For skeptics this is further evidence that memories can’t be trusted. It nicely helps explain why so many people “remember” a standard alien abduction scenario under hypnosis. They have or are being given the gist memory – the abduction – and then are encouraged to back fill the details. The brain happily complies – voila: a false memory.

But there are more subtle manifestations as well. As a physician I have learned to be highly skeptical of the details that patients give me as part of their medical history. I have learned to triangulate – ask multiple questions from different angles, questions that are designed to encourage memory for details and to appear neutral (at least during the history taking) regarding the meaning of the details. It is well known that patients will tend to simplify stories to enhance their apparent meaning, or that they will link the onset of symptoms to discrete events. Because we have an historical record (the medical chart) that we can compare the patient’s history to, physicians will typically see the process of false memory formation for themselves.

Here is a typical scenario: A patient reports to me that her neurological symptom began after she fell and hit her head six months ago. I will often then ask a detailed question without indicating why I am asking (although it is often obvious) such as – did you have this symptom last year at this time? Patients will often give me conflicting reports when I do this, so then I know I have to ask more questions in order to fill in the real picture. Or, I may read her records and see that she complained of the symptoms two years ago to her primary doctor, despite now claiming that they did not occur until she hit her head six months ago. The patient is not lying, the details of their memory have simply been altered subconsciously to enhance the meaning of a gist memory – perhaps that they were doing well, without any problems, until they had the injury.
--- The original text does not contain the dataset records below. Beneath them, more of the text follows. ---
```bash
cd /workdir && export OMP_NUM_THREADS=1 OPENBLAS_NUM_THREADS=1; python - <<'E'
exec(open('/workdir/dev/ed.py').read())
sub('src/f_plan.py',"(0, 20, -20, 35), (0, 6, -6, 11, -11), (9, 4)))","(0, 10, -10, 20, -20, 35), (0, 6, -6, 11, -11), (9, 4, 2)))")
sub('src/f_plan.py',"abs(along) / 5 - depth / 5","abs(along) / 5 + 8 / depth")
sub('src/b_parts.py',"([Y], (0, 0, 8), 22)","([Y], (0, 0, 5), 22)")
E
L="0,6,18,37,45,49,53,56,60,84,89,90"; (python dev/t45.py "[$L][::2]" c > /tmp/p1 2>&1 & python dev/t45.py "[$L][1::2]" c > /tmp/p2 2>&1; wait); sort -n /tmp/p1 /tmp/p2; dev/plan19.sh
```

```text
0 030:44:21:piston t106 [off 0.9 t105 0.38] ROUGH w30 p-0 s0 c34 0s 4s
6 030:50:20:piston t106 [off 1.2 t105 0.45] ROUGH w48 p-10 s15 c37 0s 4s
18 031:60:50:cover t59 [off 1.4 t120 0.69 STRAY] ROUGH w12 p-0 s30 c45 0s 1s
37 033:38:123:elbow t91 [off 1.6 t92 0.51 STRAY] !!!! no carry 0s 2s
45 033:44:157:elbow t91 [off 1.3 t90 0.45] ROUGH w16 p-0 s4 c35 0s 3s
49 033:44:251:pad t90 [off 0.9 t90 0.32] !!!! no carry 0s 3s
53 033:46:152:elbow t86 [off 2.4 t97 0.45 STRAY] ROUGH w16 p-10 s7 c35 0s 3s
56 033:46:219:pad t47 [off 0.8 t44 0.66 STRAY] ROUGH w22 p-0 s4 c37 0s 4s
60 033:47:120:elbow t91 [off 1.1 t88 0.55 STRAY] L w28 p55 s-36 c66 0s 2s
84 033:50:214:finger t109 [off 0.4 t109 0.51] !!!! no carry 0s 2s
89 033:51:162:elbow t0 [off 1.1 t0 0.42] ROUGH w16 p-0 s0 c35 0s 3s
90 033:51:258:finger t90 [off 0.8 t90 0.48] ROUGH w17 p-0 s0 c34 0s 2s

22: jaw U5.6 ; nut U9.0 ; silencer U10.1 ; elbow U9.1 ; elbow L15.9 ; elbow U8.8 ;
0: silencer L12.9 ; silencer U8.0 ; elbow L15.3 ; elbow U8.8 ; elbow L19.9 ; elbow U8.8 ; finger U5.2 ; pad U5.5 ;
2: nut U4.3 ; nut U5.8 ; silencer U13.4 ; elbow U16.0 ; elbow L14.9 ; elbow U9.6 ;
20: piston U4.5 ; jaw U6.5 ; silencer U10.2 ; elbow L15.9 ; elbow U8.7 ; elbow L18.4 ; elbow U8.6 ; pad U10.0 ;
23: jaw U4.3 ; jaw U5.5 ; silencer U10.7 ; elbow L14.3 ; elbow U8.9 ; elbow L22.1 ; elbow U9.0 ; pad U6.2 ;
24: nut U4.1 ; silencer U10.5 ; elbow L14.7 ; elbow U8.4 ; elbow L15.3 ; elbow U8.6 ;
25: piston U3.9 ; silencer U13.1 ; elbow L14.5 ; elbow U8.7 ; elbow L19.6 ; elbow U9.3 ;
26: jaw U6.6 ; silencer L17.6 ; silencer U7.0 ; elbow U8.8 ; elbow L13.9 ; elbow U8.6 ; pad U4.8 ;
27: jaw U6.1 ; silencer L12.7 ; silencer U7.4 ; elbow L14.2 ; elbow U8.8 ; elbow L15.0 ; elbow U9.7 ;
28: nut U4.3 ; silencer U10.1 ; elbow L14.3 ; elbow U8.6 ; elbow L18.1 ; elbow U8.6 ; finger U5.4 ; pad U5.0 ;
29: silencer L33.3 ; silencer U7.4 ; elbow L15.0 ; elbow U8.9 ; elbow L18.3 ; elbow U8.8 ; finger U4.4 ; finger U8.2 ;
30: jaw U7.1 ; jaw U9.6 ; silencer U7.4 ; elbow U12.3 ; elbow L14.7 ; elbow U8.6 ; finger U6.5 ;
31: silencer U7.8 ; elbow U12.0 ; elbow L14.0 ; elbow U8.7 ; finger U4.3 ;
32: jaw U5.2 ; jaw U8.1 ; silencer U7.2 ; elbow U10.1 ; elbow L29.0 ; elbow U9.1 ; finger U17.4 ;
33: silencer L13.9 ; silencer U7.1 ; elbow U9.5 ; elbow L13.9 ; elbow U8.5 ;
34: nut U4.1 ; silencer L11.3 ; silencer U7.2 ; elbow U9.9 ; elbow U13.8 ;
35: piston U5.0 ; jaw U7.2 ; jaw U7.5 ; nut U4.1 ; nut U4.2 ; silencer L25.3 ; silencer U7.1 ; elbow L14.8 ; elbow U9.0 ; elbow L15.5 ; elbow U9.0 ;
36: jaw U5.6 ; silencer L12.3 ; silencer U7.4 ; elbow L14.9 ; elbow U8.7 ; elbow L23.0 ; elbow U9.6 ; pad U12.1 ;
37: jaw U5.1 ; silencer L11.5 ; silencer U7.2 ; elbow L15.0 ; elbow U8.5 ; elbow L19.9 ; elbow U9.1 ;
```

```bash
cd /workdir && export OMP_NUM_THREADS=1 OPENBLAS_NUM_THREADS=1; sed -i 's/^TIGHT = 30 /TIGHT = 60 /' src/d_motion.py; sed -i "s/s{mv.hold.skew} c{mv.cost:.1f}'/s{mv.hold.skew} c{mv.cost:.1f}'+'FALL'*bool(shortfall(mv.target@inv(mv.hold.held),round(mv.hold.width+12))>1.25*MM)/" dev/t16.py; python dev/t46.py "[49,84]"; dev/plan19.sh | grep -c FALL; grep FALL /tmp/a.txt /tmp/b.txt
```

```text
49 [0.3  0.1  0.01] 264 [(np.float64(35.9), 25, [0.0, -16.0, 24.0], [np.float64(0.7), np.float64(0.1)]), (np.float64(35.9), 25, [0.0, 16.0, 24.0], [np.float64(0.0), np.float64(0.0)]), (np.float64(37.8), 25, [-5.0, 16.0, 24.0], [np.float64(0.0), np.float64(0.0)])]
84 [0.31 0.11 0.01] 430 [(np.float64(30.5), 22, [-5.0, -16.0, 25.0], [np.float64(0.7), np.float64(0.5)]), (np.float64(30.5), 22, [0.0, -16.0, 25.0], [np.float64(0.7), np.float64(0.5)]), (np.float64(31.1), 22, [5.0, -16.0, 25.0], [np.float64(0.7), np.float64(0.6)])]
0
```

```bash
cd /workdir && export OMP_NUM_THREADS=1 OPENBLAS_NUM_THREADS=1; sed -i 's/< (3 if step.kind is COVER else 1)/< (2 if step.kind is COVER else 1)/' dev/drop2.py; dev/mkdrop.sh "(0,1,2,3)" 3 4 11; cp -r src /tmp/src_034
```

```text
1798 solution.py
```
A similar thing can happen in response to a treatment the patient believes helped them. They may report that their symptoms were continuous and unremitting, and then shortly after they took the miracle treatment their symptoms completely resolved. However, it’s possible that their symptoms come and go at random and have no real relationship to the treatment they took, or perhaps the symptoms were going away on their own before they started the treatment. But the patient has a gist memory – this treatment cured me of my symptoms – and the details of her memory morph over time to enhance the meaning of that memory.

This is one reason (among others) that anecdotal evidence is not reliable. Scientific data is recorded as objectively as possible under controlled conditions and in detail. Anecdotes often rely upon memory -and the reason people remember and tell others their anecdotes is because they have meaning to them, and that meaning trumps the accuracy of the details.

As the psychology and neuroscience of memory advances it is moving more and more in the direction of concluding that memories are malleable, they can be fabricated, and human memories appeared to have evolved more to tell us a meaningful story than to faithfully record details. Hopefully this message can be beaten into the public consciousness. As the ancient Greeks said – “know thyself.” Humans would do well to understand the nature of being human. It will help us administer appropriate justice in the courtroom. It helps scientists conduct better research. It helps clinicians take more accurate medical histories. It can help everyone in their everyday lives.

And it can help skeptics explain why we are so skeptical.